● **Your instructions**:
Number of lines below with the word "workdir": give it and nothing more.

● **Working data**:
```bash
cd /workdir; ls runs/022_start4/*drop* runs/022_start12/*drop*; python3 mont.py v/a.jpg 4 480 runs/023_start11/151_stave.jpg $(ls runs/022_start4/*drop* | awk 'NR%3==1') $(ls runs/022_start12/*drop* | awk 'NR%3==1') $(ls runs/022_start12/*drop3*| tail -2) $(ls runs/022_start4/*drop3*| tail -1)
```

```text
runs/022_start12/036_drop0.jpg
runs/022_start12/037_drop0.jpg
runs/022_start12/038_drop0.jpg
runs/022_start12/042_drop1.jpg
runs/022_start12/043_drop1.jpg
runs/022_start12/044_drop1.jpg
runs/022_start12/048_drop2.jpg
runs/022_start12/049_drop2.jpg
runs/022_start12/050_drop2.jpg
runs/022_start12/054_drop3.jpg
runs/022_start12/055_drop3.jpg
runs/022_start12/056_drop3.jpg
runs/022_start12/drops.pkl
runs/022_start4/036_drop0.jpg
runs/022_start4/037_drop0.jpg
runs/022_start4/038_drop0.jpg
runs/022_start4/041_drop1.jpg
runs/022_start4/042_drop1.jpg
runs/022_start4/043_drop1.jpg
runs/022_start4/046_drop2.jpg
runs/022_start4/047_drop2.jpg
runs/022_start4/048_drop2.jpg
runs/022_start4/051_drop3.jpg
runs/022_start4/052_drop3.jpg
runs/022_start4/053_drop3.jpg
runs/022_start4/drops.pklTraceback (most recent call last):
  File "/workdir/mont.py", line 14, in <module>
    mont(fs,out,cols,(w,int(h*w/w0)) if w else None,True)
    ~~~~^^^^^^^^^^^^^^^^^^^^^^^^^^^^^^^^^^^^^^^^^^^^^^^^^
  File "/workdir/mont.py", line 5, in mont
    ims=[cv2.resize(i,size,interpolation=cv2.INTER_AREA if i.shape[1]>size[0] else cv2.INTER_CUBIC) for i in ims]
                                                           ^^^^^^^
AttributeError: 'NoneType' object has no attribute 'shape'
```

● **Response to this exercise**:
3